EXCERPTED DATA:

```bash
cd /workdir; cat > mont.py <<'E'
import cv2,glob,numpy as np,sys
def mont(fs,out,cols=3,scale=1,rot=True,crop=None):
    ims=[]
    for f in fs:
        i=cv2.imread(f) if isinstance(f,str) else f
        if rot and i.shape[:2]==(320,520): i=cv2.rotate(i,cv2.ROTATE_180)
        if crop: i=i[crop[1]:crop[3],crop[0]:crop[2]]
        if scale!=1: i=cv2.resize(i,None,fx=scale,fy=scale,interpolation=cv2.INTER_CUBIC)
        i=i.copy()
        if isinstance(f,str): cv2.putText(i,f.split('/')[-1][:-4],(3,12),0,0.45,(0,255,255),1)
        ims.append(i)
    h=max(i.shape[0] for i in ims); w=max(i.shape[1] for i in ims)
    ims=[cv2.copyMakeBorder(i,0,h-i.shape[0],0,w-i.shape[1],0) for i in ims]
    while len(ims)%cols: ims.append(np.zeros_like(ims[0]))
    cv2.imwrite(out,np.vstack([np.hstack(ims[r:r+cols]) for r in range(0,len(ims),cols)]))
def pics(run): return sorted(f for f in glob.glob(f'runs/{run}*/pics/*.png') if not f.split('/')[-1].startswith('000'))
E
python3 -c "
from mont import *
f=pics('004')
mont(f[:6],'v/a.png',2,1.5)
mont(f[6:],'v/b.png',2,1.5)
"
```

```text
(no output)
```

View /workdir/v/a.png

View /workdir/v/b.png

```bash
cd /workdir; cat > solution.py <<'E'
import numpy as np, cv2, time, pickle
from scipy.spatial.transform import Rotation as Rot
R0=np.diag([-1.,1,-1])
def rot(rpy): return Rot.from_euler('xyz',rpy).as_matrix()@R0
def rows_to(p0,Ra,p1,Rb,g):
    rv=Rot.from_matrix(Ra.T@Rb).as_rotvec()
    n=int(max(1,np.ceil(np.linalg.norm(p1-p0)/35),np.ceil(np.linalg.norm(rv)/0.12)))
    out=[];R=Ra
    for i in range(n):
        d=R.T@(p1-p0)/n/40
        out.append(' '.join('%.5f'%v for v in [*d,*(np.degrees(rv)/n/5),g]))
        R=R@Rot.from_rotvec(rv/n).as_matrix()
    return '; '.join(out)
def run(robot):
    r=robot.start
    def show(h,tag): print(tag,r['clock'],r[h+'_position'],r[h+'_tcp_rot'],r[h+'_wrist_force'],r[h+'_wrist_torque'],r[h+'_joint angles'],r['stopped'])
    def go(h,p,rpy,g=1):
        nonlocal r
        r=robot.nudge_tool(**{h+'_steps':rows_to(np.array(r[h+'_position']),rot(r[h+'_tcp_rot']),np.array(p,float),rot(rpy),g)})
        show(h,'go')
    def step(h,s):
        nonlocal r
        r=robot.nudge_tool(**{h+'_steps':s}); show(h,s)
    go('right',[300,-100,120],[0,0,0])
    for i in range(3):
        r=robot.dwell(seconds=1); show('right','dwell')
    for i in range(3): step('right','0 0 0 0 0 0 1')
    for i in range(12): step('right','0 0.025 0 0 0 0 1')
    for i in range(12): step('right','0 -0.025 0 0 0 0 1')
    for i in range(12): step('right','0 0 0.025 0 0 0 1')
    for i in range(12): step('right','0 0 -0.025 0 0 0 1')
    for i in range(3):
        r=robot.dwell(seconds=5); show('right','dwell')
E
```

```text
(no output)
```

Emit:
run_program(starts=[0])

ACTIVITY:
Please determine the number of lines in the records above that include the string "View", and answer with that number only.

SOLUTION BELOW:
2